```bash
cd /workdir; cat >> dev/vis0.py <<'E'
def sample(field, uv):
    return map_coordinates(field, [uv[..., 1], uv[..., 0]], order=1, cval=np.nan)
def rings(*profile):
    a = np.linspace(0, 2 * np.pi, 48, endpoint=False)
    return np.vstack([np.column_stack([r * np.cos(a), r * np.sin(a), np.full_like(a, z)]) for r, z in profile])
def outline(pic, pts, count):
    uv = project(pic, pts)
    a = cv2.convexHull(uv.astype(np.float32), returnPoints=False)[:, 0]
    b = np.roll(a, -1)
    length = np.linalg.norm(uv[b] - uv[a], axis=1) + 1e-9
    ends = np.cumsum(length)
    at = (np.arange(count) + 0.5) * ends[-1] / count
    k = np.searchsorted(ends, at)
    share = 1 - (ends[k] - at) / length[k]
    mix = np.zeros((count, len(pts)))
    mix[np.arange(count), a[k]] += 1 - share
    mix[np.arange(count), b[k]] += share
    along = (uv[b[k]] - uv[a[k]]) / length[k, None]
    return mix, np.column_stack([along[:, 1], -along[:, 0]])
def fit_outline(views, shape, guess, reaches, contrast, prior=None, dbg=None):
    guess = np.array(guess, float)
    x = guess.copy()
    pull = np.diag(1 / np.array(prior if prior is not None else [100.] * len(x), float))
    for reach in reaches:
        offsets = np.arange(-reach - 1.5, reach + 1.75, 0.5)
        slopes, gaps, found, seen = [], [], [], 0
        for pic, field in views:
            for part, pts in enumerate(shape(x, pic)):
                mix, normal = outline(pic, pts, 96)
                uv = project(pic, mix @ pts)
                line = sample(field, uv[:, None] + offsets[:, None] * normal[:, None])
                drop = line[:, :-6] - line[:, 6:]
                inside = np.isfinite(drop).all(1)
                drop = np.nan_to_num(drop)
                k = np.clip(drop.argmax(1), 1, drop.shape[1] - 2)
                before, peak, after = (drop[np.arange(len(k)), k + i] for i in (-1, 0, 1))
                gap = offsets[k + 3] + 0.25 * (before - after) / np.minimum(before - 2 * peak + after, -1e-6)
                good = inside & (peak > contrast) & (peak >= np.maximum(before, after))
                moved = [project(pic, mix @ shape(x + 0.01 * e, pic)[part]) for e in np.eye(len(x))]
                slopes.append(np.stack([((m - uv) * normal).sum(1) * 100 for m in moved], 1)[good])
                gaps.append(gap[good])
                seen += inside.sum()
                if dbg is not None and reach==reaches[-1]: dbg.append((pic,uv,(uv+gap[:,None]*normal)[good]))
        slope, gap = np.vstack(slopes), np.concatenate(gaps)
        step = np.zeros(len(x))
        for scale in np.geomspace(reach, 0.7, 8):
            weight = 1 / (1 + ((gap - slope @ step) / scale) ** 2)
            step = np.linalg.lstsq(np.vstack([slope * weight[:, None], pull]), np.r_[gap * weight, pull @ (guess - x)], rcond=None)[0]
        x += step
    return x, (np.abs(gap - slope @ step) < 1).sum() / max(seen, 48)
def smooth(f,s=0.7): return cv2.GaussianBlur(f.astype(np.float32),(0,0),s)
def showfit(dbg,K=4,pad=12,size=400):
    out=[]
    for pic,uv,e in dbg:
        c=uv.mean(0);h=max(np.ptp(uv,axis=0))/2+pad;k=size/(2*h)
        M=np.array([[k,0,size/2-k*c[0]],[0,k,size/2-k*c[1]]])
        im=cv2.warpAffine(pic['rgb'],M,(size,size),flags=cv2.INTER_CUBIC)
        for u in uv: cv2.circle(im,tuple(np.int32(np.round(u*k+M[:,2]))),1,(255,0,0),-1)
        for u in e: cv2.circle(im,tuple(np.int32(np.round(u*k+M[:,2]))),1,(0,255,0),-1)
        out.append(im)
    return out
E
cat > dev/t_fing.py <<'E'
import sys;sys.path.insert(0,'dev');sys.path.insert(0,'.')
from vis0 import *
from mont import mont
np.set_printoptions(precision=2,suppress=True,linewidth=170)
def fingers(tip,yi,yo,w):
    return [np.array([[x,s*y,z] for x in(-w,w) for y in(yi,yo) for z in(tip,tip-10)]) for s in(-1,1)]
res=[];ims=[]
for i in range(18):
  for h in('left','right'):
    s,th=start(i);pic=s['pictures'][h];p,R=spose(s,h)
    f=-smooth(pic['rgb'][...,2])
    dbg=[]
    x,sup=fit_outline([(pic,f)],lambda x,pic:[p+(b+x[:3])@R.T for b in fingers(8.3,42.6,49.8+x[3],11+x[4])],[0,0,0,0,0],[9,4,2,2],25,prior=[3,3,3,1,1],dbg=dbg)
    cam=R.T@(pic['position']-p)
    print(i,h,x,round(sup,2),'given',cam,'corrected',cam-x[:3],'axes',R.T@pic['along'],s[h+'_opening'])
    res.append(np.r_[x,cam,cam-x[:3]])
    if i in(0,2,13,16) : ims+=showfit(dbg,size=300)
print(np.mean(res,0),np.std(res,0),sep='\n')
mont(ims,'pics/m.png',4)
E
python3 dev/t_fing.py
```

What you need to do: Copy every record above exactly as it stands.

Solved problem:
```bash
cd /workdir; cat >> dev/vis0.py <<'E'
def sample(field, uv):
    return map_coordinates(field, [uv[..., 1], uv[..., 0]], order=1, cval=np.nan)
def rings(*profile):
    a = np.linspace(0, 2 * np.pi, 48, endpoint=False)
    return np.vstack([np.column_stack([r * np.cos(a), r * np.sin(a), np.full_like(a, z)]) for r, z in profile])
def outline(pic, pts, count):
    uv = project(pic, pts)
    a = cv2.convexHull(uv.astype(np.float32), returnPoints=False)[:, 0]
    b = np.roll(a, -1)
    length = np.linalg.norm(uv[b] - uv[a], axis=1) + 1e-9
    ends = np.cumsum(length)
    at = (np.arange(count) + 0.5) * ends[-1] / count
    k = np.searchsorted(ends, at)
    share = 1 - (ends[k] - at) / length[k]
    mix = np.zeros((count, len(pts)))
    mix[np.arange(count), a[k]] += 1 - share
    mix[np.arange(count), b[k]] += share
    along = (uv[b[k]] - uv[a[k]]) / length[k, None]
    return mix, np.column_stack([along[:, 1], -along[:, 0]])
def fit_outline(views, shape, guess, reaches, contrast, prior=None, dbg=None):
    guess = np.array(guess, float)
    x = guess.copy()
    pull = np.diag(1 / np.array(prior if prior is not None else [100.] * len(x), float))
    for reach in reaches:
        offsets = np.arange(-reach - 1.5, reach + 1.75, 0.5)
        slopes, gaps, found, seen = [], [], [], 0
        for pic, field in views:
            for part, pts in enumerate(shape(x, pic)):
                mix, normal = outline(pic, pts, 96)
                uv = project(pic, mix @ pts)
                line = sample(field, uv[:, None] + offsets[:, None] * normal[:, None])
                drop = line[:, :-6] - line[:, 6:]
                inside = np.isfinite(drop).all(1)
                drop = np.nan_to_num(drop)
                k = np.clip(drop.argmax(1), 1, drop.shape[1] - 2)
                before, peak, after = (drop[np.arange(len(k)), k + i] for i in (-1, 0, 1))
                gap = offsets[k + 3] + 0.25 * (before - after) / np.minimum(before - 2 * peak + after, -1e-6)
                good = inside & (peak > contrast) & (peak >= np.maximum(before, after))
                moved = [project(pic, mix @ shape(x + 0.01 * e, pic)[part]) for e in np.eye(len(x))]
                slopes.append(np.stack([((m - uv) * normal).sum(1) * 100 for m in moved], 1)[good])
                gaps.append(gap[good])
                seen += inside.sum()
                if dbg is not None and reach==reaches[-1]: dbg.append((pic,uv,(uv+gap[:,None]*normal)[good]))
        slope, gap = np.vstack(slopes), np.concatenate(gaps)
        step = np.zeros(len(x))
        for scale in np.geomspace(reach, 0.7, 8):
            weight = 1 / (1 + ((gap - slope @ step) / scale) ** 2)
            step = np.linalg.lstsq(np.vstack([slope * weight[:, None], pull]), np.r_[gap * weight, pull @ (guess - x)], rcond=None)[0]
        x += step
    return x, (np.abs(gap - slope @ step) < 1).sum() / max(seen, 48)
def smooth(f,s=0.7): return cv2.GaussianBlur(f.astype(np.float32),(0,0),s)
def showfit(dbg,K=4,pad=12,size=400):
    out=[]
    for pic,uv,e in dbg:
        c=uv.mean(0);h=max(np.ptp(uv,axis=0))/2+pad;k=size/(2*h)
        M=np.array([[k,0,size/2-k*c[0]],[0,k,size/2-k*c[1]]])
        im=cv2.warpAffine(pic['rgb'],M,(size,size),flags=cv2.INTER_CUBIC)
        for u in uv: cv2.circle(im,tuple(np.int32(np.round(u*k+M[:,2]))),1,(255,0,0),-1)
        for u in e: cv2.circle(im,tuple(np.int32(np.round(u*k+M[:,2]))),1,(0,255,0),-1)
        out.append(im)
    return out
E
cat > dev/t_fing.py <<'E'
import sys;sys.path.insert(0,'dev');sys.path.insert(0,'.')
from vis0 import *
from mont import mont
np.set_printoptions(precision=2,suppress=True,linewidth=170)
def fingers(tip,yi,yo,w):
    return [np.array([[x,s*y,z] for x in(-w,w) for y in(yi,yo) for z in(tip,tip-10)]) for s in(-1,1)]
res=[];ims=[]
for i in range(18):
  for h in('left','right'):
    s,th=start(i);pic=s['pictures'][h];p,R=spose(s,h)
    f=-smooth(pic['rgb'][...,2])
    dbg=[]
    x,sup=fit_outline([(pic,f)],lambda x,pic:[p+(b+x[:3])@R.T for b in fingers(8.3,42.6,49.8+x[3],11+x[4])],[0,0,0,0,0],[9,4,2,2],25,prior=[3,3,3,1,1],dbg=dbg)
    cam=R.T@(pic['position']-p)
    print(i,h,x,round(sup,2),'given',cam,'corrected',cam-x[:3],'axes',R.T@pic['along'],s[h+'_opening'])
    res.append(np.r_[x,cam,cam-x[:3]])
    if i in(0,2,13,16) : ims+=showfit(dbg,size=300)
print(np.mean(res,0),np.std(res,0),sep='\n')
mont(ims,'pics/m.png',4)
E
python3 dev/t_fing.py
```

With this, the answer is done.